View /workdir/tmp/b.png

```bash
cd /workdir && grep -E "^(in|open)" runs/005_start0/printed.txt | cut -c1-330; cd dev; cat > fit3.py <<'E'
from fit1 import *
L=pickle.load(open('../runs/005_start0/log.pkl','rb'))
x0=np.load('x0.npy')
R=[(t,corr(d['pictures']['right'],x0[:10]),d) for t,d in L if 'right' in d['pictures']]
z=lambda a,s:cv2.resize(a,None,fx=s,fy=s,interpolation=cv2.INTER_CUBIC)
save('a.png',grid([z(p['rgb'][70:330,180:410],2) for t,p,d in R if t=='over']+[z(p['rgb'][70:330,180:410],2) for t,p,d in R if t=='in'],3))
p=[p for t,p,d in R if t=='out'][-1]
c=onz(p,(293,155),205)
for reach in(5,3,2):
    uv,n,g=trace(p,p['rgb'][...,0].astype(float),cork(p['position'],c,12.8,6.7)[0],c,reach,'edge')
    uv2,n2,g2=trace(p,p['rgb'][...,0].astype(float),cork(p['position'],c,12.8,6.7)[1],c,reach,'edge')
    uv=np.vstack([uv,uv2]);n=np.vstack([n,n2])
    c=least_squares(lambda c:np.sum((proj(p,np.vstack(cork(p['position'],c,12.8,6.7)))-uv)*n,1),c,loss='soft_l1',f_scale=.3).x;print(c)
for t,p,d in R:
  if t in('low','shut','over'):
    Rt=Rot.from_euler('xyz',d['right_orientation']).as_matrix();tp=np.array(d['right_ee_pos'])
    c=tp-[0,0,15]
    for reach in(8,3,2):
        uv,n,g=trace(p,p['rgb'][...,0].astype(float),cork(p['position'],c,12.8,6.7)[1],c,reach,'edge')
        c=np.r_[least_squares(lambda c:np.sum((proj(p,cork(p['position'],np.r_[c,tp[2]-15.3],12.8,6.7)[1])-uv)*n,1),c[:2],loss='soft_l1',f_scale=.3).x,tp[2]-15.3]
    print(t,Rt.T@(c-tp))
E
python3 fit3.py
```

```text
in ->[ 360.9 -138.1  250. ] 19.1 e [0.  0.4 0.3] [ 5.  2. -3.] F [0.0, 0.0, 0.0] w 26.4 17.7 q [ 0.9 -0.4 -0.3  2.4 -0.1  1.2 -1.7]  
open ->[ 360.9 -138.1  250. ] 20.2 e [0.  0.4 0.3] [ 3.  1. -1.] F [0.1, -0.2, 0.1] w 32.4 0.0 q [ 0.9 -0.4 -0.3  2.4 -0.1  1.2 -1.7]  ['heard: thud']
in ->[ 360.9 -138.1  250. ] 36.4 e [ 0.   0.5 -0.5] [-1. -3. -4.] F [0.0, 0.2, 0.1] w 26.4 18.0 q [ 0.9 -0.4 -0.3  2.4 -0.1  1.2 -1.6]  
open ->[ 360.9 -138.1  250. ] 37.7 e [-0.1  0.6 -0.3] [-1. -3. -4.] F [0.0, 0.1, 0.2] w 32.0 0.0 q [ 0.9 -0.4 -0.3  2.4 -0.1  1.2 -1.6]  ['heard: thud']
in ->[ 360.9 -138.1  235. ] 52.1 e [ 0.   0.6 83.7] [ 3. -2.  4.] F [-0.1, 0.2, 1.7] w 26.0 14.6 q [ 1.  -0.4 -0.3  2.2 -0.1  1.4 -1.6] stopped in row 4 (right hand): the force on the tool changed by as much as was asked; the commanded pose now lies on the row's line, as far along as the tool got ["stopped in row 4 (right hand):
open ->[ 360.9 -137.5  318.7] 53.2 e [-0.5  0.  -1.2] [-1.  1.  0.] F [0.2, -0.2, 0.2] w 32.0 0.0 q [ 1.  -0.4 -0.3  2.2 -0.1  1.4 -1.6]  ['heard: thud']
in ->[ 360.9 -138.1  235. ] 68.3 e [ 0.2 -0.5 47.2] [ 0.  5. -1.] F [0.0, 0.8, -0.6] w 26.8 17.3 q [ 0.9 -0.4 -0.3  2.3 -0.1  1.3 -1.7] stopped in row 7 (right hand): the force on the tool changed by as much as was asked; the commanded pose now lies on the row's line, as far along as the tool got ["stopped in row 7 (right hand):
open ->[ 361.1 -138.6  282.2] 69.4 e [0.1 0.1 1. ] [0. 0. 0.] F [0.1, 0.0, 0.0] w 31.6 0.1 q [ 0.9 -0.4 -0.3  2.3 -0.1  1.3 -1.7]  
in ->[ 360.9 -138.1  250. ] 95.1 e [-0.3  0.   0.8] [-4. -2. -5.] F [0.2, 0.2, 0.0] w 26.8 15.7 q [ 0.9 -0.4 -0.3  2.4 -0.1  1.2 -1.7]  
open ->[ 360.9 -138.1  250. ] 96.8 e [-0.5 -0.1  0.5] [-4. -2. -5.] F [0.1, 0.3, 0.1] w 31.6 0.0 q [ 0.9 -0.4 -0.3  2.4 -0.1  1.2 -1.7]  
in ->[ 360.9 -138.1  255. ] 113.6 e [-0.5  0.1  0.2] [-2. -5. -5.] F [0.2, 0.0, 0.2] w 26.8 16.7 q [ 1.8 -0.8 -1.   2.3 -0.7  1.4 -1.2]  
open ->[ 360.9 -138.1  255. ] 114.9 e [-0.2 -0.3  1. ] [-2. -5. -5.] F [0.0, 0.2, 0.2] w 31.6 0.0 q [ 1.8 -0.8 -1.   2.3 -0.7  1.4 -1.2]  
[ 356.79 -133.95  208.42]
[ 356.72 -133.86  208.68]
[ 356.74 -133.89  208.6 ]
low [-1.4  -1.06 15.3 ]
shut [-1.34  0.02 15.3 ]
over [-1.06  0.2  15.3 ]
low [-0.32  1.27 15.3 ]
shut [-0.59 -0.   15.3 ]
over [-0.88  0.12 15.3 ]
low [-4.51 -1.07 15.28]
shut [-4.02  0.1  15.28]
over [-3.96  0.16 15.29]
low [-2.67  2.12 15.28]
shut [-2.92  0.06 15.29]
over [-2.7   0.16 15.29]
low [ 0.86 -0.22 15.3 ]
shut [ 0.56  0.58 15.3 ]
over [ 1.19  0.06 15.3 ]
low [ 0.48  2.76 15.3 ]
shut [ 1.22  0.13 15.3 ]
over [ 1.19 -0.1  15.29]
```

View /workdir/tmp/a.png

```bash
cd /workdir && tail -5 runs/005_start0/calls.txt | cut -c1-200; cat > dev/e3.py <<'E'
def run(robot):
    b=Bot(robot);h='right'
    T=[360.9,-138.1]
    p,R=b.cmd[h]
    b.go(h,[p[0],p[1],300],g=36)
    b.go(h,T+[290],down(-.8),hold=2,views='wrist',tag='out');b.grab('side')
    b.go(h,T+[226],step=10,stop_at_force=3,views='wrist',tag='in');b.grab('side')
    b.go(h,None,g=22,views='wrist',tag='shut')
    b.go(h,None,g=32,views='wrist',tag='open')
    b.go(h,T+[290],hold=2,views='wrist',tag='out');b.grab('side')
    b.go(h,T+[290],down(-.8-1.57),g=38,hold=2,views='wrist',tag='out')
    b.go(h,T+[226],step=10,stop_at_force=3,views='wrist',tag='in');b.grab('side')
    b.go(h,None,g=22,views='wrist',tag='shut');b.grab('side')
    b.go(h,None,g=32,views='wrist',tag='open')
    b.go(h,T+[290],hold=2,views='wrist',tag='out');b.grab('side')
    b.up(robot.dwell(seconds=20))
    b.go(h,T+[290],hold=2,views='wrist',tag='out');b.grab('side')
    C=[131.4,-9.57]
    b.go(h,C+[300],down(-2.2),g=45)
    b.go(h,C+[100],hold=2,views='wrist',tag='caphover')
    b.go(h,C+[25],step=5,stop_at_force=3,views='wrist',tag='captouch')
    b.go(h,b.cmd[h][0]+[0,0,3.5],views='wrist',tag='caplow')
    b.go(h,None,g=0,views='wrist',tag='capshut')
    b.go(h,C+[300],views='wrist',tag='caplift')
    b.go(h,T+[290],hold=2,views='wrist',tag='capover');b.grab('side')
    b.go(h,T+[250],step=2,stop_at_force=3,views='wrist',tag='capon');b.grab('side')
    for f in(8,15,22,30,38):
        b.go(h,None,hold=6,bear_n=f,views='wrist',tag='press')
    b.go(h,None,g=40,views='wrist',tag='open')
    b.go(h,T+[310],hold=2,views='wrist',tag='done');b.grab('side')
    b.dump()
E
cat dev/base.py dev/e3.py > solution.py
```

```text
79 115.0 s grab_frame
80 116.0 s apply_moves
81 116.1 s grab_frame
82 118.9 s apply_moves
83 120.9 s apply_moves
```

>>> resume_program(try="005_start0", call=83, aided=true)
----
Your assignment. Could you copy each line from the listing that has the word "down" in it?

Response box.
    b.go(h,T+[290],down(-.8),hold=2,views='wrist',tag='out');b.grab('side')
    b.go(h,T+[290],down(-.8-1.57),g=38,hold=2,views='wrist',tag='out')
    b.go(h,C+[300],down(-2.2),g=45)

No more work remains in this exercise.